Therefore, the Committee concluded that: Virement would be in breach of the Appropriation Act if the subheads had any statutory significance.

That Committee of Public Accounts referred to how successive Committee of Public Accounts had expressed themselves.

Subsequently there was a cross-examination—if that is a correct description of what goes on in the Committee of Public Accounts; I could not say that it is; it appears to me to be a very light crossexamination—by Deputy Vivion de Valera of Mr. O Cofaigh. After that the Committee of Public Accounts went on—because Deputy de Valera is very hot, much hotter than I am, on this subject of the subheads—about the legal significance of these subheads and of the Appropriation Act with regard to them. In a correct reference which I have read—because I have a copy of the interview with the Secretary here—the Committee was assured by the Secretary of the Department of Finance that a particular submission that had been made to the Attorney General was merely an internal, administrative document given to the Committee for their information, that it had no significance as a precedent or an interpretation that should be regarded as a precedent and that it did not rank in status with the minute of the Minister for Finance. The Committee wished to record their acceptance of this assurance. The Committee concluded, on this particular point, that the debate had gone on for a number of years and the Committee trusted that the principle which they sought to have established had now been unequivocally accepted and that they would never again have occasion to raise this matter.

The Committee, clearly, will have occasion again to raise the matter, but that is for the Committee of Public Accounts; that is not my particular concern. My particular concern is that our Committee do not have an opportunity to study, on behalf of Parliament, the schemes which have been decided upon administratively by the Minister for Agriculture, have not been able to express our view on the advantages or disadvantages of either of the schemes. Our Committee have not been able to make any report to Parliament as to whether the Minister has made the right decision in determining the type of scheme that he has produced. Incidentally, we have had every opportunity to do this with regard to the farm retirement scheme, which has been amended very many times because of the money factor. But we have had no opportunity, in these much more important schemes, to express any view to Parliament as to whether or not the schemes have been well designed.

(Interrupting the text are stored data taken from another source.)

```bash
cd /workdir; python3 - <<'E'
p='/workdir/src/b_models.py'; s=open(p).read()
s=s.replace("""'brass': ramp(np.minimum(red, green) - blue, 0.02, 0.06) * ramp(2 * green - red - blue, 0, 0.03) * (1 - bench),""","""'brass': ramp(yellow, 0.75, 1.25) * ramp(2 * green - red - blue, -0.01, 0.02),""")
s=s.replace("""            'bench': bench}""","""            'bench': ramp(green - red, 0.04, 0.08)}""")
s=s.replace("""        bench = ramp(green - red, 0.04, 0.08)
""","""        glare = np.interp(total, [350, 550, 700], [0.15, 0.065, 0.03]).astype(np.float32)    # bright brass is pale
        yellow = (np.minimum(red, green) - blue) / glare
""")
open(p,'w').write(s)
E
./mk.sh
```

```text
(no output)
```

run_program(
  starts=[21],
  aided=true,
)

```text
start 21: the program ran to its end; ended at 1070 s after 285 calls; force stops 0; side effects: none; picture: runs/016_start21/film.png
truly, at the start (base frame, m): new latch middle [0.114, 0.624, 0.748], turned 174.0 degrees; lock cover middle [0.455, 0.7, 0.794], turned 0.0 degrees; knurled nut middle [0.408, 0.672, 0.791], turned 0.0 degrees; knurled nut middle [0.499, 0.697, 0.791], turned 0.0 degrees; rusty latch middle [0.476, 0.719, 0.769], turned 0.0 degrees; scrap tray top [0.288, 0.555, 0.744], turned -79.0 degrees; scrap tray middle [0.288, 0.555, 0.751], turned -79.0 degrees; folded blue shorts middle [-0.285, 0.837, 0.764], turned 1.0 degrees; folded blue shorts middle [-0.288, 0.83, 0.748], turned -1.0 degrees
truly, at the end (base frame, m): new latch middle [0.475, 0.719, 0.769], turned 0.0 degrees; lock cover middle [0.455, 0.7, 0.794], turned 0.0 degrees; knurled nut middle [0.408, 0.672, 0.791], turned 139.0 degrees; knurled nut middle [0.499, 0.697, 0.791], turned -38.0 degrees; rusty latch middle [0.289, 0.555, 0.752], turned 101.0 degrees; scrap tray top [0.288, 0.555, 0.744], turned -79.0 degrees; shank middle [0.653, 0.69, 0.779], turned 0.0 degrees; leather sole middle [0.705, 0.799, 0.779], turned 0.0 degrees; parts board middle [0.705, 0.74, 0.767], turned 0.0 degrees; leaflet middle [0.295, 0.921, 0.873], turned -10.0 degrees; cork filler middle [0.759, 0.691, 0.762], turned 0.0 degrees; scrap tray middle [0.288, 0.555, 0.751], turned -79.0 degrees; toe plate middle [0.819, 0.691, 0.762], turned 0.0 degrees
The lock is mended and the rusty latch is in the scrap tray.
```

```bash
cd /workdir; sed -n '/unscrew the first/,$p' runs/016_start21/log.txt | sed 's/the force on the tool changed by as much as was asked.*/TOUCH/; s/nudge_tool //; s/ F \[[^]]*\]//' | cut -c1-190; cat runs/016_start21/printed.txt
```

The European Communities Act quite clearly contemplated that the method to be adopted would be a method of ministerial order, that the ministerial order could be annulled, that the Joint Committee, which is referred to in the Act of Parliament, would be able to scrutinise the order made by the Minister in determining the type of scheme, to give effect to this Act, and the Houses would then be given an opportunity to decide whether or not they liked the schemes.

There is a further important point, that is that there are cases where directives may be directly applicable, as regulations always are. These are both cases where there is no question of the directives being directly applicable. If the Minister made an order determining the scheme the question would arise of the rights which farmers might have under the schemes. In our domestic law they would have rights, which they do not have, because of the way in which this has been done.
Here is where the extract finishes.